African WildlifeThe Unique Sleeping Habits of

How do giraffes sleep?

Nature is so interesting. Everything works in perfect balance, with each organism adapted for survival in several ways that are unique for every species. Not only physically, but living beings also evolve in terms of behavior to better suit their “role” in the wild. For example, sleeping patterns of different animals can vary. Us, humans need six to eight hours of sleep per day to function properly, with sleep deprivation having enormous effects on our productivity. But no mammal is the same. In the wild there are many factors to take into account and being unaware and sleeping for hours might come at a high price.

You might be surprised about some of the sleeping patterns of wild animals. Predators such as lions or leopards are generally more free in terms of sleeping, as they face fewer risks to be attacked. But prey animals need to be more careful. Among them, giraffes might be the animals with the most unique sleeping habits. Let’s have a look at what makes how does a giraffe sleep so interesting.

How Long Do Giraffes Sleep For?

You might think that giraffes, because of their height and size, might require long periods of sleep to be energized. After all, it would make sense to think that a big body requires more rest. However, giraffes sleep less than any other mammal in the wild. They can survive and get energized with an average of just half an hour of sleep per day. With 24 hours per day, 30 minutes of sleep is nothing! And, even more interestingly, when they do sleep, they usually can allow themselves only a few minutes at a time. Giraffes must sleep intermittently because of the many risks that they might face in the wild. Several predators consider a giraffe a succulent meal that can last for days and giraffes need to be alert at every time, even while sleeping. For this reason, giraffes in the wild won’t sleep more than 5 minutes at a time. Newly born calves sleep much more, but usually, they would have some other giraffes watching over them.

Another factor that might help in explaining such a short sleep time for giraffes might lay behind their diet. Rumination requires giraffes to continuously chew partially digested food to break it down even more. It is a daily activity that occupies most of the active day of giraffes since it is aside from active feeding.

How do Giraffes Sleep?

The great thing about giraffes is that adults can sleep standing and getting to a state of half-sleep which keeps them aware of the surroundings while resting for a few minutes.

Babies and some adults when the situation allows it, tend to lower to the ground with their legs tucked in on their heads on their back.
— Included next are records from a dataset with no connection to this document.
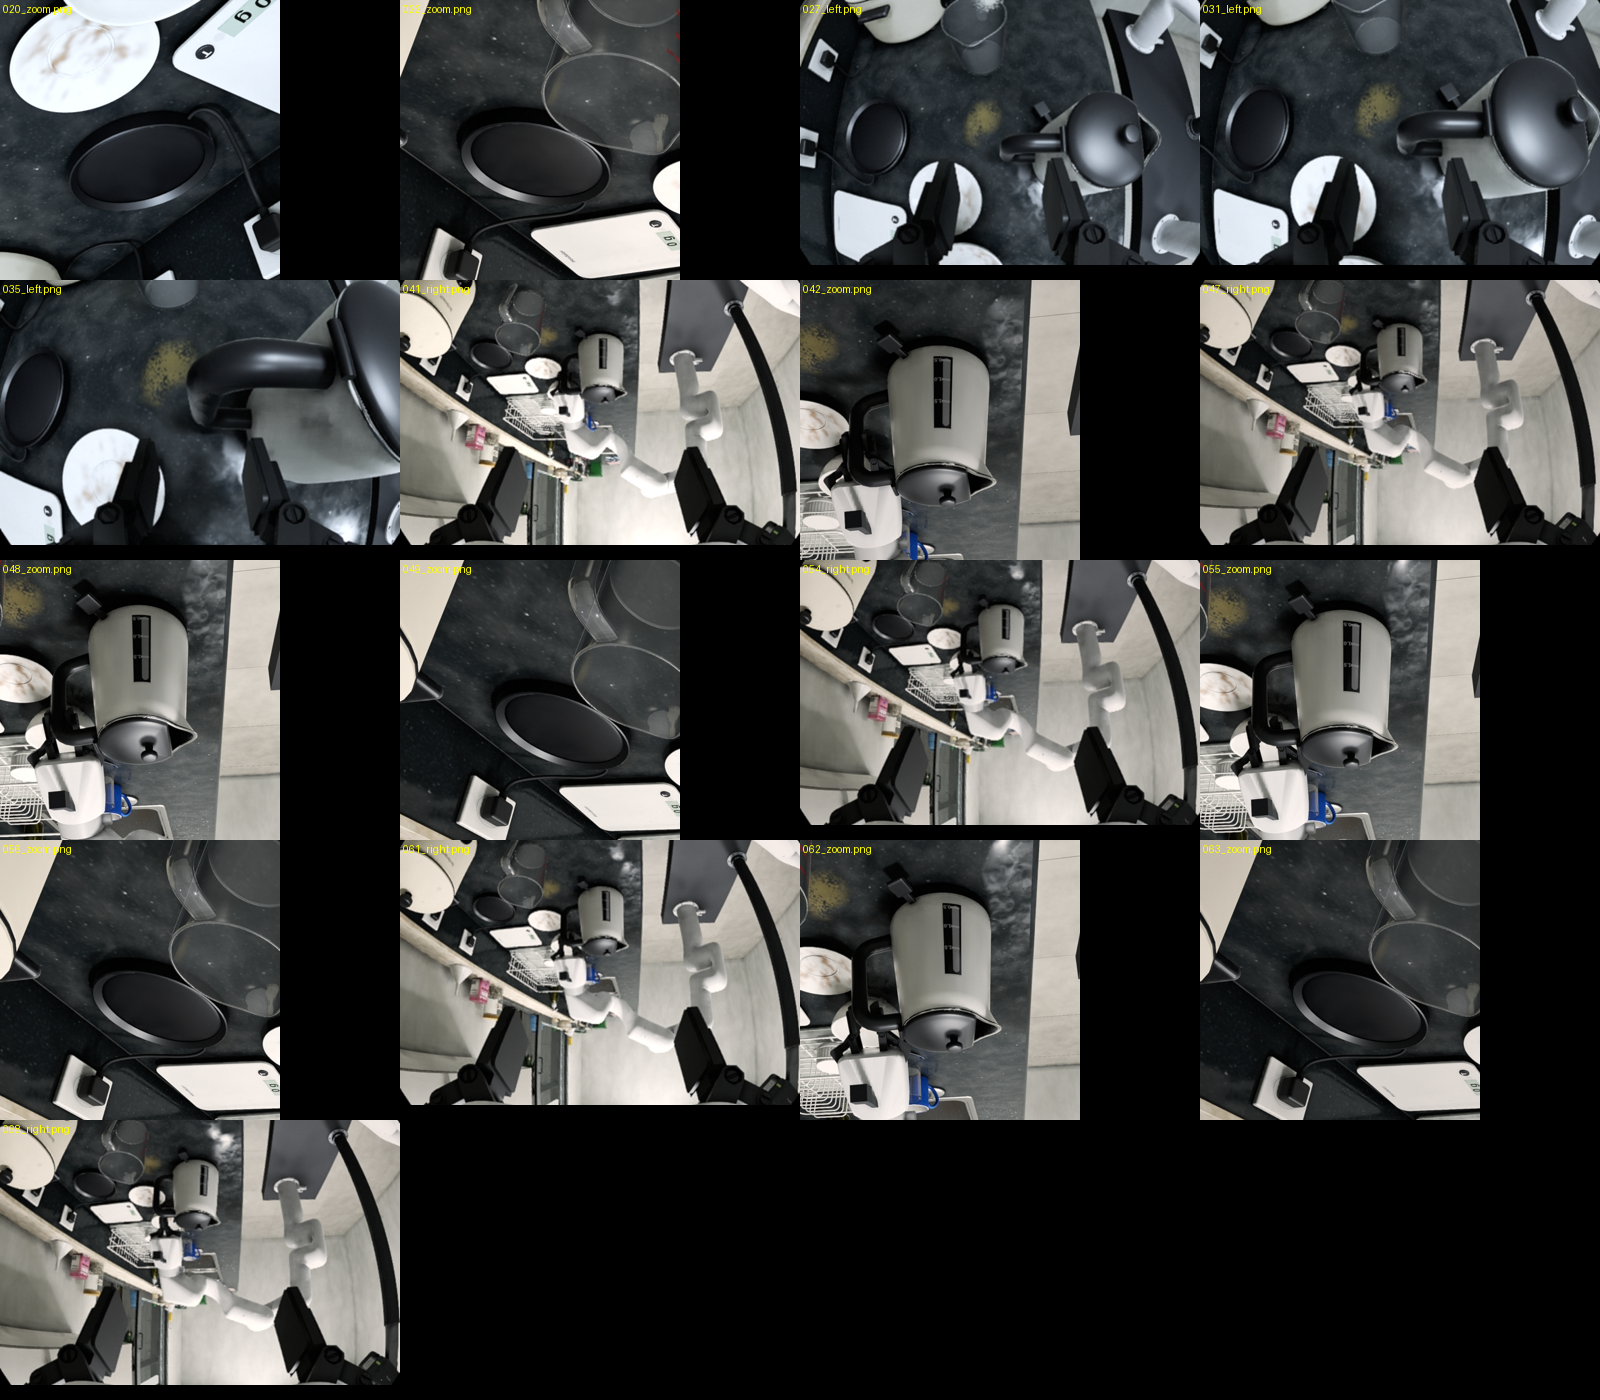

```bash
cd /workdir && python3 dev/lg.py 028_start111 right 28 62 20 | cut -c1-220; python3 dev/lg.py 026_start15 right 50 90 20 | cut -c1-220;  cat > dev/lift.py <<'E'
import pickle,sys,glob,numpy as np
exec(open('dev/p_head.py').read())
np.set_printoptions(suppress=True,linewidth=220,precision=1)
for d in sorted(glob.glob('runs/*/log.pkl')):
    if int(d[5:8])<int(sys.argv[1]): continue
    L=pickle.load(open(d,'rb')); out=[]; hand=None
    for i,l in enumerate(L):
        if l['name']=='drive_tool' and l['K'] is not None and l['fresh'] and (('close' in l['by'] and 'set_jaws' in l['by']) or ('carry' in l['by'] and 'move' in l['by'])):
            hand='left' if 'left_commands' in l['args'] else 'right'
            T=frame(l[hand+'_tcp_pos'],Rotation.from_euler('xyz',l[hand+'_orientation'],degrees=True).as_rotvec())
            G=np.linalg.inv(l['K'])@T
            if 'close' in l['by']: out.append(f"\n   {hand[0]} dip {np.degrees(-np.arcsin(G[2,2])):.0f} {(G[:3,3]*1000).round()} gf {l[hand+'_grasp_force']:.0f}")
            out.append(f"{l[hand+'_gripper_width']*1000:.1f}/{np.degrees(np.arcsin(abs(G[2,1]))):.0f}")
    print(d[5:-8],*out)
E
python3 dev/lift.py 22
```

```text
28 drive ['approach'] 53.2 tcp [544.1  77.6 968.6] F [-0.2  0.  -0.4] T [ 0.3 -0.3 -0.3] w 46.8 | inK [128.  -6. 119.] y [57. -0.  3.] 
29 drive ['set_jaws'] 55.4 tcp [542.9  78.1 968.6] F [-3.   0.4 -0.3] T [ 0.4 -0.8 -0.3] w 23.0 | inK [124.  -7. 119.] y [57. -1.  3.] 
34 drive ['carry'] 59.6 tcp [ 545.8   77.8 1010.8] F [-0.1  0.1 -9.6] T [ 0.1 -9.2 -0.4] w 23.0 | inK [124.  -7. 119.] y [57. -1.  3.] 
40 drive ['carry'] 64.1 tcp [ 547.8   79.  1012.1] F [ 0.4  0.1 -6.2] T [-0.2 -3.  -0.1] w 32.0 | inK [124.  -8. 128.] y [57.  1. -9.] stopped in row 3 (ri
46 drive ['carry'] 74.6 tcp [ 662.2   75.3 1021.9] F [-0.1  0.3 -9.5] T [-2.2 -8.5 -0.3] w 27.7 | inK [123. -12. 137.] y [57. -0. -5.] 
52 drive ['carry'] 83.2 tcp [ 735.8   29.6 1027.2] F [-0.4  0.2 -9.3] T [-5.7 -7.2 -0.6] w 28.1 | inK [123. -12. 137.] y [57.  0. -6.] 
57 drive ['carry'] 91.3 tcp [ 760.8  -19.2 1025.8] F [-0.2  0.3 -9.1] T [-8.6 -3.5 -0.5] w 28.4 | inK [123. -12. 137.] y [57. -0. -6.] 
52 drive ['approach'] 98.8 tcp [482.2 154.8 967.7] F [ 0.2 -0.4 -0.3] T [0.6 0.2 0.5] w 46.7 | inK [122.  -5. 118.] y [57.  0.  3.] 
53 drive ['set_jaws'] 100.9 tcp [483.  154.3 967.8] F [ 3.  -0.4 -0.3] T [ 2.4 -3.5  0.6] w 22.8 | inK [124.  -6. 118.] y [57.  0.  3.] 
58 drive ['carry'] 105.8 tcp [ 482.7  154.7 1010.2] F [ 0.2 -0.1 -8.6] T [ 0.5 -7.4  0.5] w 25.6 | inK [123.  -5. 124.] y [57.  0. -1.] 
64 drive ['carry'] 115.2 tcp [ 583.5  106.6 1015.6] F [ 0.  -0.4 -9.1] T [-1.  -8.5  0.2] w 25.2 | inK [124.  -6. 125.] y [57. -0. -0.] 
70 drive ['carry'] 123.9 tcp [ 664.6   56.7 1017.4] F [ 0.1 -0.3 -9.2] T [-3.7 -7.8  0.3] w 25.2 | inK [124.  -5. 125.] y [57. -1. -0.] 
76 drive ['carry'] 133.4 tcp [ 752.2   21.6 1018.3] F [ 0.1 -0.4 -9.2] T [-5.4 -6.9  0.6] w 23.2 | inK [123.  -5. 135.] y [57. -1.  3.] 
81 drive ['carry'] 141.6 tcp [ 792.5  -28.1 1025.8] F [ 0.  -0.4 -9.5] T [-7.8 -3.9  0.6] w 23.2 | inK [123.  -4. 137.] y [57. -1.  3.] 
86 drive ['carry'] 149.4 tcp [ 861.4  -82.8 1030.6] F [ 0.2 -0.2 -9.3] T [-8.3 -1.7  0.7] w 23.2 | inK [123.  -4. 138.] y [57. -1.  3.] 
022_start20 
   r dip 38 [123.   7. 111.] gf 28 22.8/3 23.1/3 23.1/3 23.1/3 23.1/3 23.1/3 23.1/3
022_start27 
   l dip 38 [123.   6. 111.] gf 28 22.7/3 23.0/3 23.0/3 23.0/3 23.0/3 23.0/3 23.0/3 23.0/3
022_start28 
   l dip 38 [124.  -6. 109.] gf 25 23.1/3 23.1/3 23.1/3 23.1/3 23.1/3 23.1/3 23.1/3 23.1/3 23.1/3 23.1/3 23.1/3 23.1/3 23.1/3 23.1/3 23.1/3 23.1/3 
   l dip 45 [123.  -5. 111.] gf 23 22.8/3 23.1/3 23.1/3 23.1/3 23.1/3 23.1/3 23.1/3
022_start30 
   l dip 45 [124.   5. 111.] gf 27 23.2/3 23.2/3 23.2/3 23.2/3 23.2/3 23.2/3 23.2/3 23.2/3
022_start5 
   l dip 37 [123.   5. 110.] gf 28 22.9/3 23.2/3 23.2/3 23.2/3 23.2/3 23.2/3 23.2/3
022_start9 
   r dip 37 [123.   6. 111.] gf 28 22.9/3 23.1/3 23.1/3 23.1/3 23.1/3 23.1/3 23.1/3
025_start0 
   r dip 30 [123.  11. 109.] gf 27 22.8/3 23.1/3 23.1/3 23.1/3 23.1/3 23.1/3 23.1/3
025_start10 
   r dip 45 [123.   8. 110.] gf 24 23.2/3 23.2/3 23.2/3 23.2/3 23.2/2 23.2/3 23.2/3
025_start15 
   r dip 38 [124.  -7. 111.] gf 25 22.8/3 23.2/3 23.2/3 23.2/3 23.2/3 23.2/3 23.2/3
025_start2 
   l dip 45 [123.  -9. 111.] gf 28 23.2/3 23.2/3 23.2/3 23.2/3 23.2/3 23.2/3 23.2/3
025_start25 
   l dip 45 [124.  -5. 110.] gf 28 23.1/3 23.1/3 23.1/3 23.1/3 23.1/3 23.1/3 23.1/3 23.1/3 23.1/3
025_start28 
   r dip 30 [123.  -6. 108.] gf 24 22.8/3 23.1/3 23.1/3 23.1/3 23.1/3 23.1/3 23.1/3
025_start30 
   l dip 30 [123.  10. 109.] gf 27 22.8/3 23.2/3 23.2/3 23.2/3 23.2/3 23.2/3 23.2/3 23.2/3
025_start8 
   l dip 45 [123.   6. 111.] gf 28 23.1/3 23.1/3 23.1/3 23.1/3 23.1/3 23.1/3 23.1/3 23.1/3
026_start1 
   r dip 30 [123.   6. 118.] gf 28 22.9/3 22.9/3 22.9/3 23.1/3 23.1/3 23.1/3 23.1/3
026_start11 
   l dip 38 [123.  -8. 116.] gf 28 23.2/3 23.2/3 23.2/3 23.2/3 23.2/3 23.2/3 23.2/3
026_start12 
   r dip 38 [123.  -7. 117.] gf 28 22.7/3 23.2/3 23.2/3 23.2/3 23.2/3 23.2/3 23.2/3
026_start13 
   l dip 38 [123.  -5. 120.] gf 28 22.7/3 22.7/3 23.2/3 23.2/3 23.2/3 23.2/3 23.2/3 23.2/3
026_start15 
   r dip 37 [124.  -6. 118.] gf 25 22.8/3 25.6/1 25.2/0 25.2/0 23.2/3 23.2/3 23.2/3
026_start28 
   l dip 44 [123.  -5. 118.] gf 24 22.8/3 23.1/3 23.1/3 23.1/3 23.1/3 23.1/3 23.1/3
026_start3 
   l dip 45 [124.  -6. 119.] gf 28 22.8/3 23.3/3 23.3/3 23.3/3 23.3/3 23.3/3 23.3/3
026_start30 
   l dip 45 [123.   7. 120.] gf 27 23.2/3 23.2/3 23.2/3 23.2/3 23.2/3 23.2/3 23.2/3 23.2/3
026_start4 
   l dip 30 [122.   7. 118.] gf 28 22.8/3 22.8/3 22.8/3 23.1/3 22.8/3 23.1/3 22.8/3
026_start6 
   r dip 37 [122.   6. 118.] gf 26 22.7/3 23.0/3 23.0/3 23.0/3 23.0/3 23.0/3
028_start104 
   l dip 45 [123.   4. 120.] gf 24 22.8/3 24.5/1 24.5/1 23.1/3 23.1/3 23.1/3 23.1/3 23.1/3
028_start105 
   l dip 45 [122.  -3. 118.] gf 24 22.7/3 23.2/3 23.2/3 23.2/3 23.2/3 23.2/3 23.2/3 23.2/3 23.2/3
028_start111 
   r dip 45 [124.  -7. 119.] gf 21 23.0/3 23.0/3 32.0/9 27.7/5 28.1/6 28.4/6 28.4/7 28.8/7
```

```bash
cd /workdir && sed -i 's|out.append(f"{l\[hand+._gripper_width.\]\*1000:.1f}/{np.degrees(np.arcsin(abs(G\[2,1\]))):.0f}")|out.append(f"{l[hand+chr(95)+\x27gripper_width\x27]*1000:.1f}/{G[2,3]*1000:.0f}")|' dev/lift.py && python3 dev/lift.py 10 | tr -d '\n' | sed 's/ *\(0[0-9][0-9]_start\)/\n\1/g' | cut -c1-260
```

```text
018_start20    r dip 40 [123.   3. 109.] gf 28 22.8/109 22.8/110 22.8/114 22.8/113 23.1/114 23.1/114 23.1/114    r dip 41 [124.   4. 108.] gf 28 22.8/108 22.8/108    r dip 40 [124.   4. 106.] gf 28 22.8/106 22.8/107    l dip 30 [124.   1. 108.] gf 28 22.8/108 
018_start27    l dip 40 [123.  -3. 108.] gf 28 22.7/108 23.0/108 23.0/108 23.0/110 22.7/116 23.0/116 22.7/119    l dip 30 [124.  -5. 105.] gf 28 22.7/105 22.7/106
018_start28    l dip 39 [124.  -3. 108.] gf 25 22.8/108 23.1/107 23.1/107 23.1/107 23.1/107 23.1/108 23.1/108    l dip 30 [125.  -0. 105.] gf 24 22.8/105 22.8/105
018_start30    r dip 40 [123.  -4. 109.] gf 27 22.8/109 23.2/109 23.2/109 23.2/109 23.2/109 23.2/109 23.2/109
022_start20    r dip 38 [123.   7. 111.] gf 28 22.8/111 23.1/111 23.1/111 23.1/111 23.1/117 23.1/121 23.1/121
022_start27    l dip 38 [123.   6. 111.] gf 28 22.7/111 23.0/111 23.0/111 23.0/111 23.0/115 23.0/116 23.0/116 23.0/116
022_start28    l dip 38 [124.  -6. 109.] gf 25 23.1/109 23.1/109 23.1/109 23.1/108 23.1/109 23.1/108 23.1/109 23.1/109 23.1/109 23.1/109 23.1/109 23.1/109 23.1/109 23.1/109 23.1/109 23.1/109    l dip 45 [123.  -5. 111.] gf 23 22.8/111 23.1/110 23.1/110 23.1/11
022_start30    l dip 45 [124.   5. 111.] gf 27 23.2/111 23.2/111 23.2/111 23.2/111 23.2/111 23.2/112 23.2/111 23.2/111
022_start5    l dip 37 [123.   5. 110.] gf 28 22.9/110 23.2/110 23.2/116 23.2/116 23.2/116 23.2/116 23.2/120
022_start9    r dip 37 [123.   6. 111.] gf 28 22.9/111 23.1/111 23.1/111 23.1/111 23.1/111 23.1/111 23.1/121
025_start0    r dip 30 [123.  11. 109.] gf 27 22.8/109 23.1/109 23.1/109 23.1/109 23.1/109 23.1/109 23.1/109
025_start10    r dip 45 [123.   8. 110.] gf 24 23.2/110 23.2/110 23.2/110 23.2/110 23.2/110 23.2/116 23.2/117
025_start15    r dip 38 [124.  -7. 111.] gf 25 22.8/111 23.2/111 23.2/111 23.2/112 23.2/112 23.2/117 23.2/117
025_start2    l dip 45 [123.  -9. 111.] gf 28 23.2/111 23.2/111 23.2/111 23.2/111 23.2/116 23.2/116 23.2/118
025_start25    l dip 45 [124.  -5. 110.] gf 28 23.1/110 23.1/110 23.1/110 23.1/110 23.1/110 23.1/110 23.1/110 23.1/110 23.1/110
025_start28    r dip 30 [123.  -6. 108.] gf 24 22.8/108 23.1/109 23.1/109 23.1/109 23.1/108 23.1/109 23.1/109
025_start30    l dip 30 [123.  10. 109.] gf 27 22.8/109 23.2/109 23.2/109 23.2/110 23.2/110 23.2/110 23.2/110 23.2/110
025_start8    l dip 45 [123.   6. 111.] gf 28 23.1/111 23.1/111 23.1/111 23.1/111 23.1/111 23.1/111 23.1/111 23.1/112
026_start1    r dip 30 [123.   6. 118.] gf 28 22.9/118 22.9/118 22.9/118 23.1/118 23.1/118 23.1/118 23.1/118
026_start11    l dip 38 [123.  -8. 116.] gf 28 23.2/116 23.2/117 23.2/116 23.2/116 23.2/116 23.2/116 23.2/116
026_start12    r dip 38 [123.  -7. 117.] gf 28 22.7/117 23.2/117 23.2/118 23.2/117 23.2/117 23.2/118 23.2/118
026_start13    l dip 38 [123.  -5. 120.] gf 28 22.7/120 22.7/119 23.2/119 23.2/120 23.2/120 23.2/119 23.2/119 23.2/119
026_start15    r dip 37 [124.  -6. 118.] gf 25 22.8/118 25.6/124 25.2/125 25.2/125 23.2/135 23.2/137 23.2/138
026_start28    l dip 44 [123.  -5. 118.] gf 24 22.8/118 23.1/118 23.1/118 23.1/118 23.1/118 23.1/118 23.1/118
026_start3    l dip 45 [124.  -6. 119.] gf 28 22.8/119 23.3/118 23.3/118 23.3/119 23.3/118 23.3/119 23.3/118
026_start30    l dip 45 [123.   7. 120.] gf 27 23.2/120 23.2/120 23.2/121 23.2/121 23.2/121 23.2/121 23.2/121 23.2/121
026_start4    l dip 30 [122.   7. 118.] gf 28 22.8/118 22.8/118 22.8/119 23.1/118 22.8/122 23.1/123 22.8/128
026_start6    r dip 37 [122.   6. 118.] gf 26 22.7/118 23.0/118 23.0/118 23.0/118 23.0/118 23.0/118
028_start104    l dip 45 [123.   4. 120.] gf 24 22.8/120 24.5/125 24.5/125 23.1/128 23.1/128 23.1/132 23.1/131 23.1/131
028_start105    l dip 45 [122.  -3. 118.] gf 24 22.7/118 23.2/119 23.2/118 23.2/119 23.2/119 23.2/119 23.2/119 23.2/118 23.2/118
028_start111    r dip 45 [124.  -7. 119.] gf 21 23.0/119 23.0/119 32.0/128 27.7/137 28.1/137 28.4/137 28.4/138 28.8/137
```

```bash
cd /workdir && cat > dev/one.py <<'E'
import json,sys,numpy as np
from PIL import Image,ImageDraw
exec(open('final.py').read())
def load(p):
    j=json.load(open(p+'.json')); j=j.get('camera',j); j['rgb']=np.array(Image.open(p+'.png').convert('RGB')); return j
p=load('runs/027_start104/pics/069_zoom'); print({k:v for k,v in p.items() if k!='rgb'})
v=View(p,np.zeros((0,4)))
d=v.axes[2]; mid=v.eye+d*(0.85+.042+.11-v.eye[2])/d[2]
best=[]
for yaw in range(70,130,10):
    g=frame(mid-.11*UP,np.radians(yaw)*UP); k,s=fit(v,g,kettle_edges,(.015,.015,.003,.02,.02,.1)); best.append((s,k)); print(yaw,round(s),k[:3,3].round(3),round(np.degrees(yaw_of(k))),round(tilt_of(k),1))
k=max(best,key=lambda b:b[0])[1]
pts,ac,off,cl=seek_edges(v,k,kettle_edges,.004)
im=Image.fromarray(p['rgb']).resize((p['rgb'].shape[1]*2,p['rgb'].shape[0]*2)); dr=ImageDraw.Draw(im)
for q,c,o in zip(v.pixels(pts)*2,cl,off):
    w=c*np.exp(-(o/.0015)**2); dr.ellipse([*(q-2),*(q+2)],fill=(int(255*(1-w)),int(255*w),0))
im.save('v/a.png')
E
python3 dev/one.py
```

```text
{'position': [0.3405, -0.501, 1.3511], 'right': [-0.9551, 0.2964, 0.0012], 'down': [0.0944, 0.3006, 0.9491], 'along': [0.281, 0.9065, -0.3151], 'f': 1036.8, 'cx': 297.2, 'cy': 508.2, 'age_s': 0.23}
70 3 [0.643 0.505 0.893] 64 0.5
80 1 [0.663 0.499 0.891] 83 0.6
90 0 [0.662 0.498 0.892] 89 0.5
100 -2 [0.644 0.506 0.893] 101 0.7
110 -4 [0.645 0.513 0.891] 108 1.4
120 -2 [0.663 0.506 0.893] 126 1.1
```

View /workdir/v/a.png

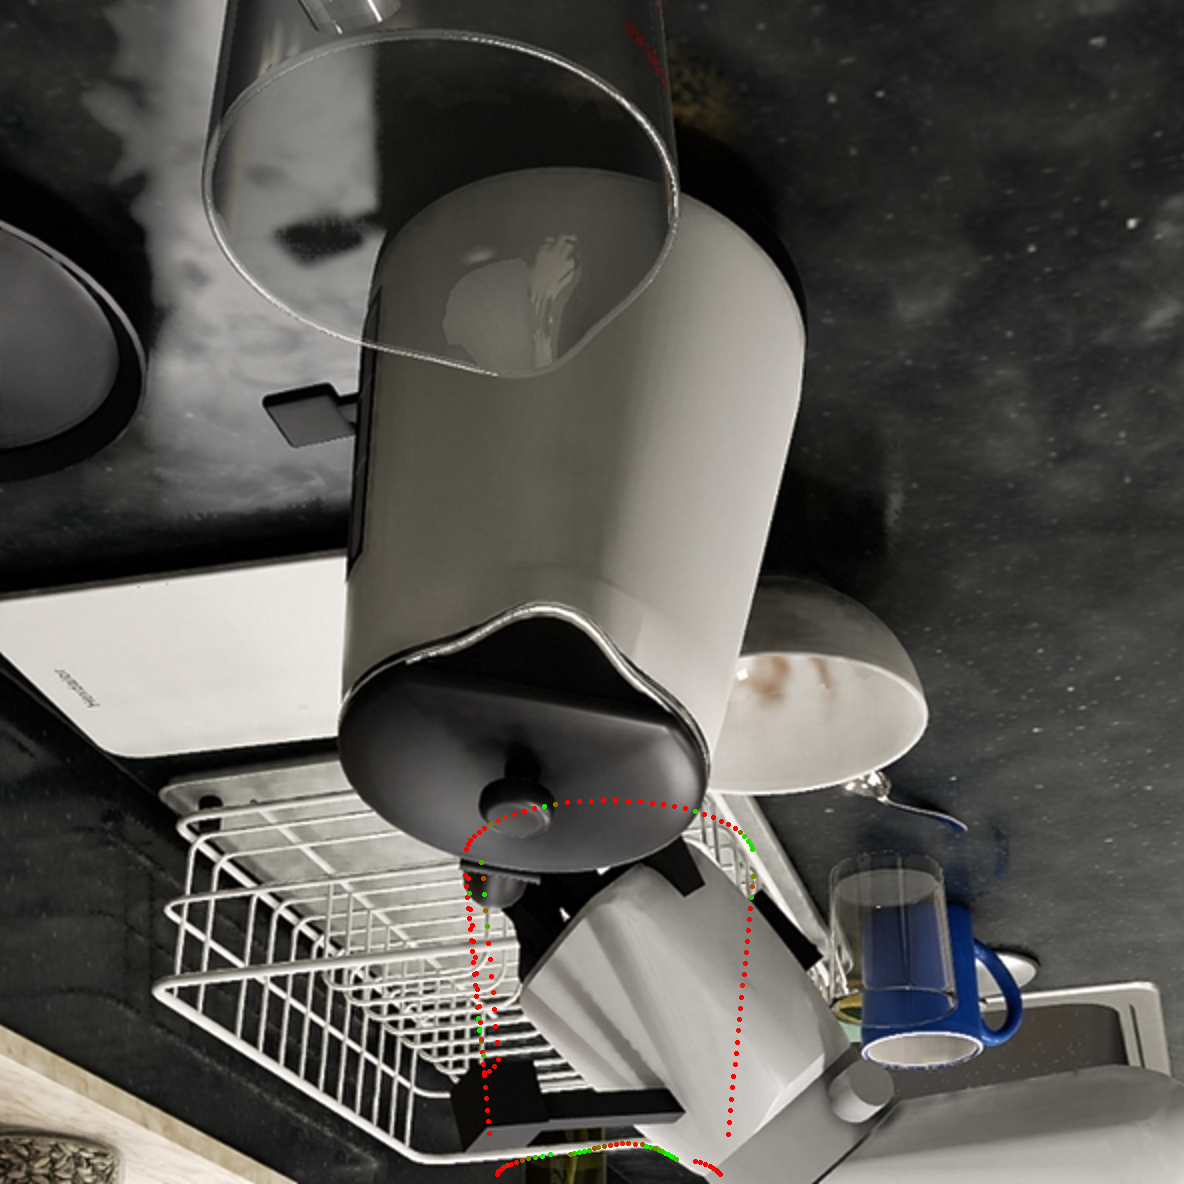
The reason adults tend to sleep without laying down is behind the risks giraffes have to face in the wild. Giraffes are not agile in getting up, because of their large body size. To lay down and having to face a predator would be fatal for a giraffe. Instead of standing up allows them to quickly run away and get themselves out of danger. Thus, sleeping while standing is the best adaptation to increase the probability of survival of giraffes in the wild.

Where Do Giraffes Sleep in The Wild?

Because giraffes only sleep for a few minutes at a time and with their eyes usually half-opened, you might have seen a giraffe sleeping, without even knowing it. While grazing, they might daze for a short moment. Seeing baby giraffes sleeping is particularly rare in the wild. Giraffes are common in national parks and reserves in Uganda, Namibia, South Africa, Tanzania and Kenya.

How Do Giraffes Sleep in Captivity?

In captivity, giraffes tend to sleep more. They would still sleep for only a few minutes at a time but for a total time of 4.5 hours per day, most of the time during the night.

Also, it has been noticed that just like humans’, giraffes’ sleeping patterns change with stress. For example, when a giraffe is transferred from one zoo to another, or when it loses a mate, they would sleep even less than normal or not sleep at all.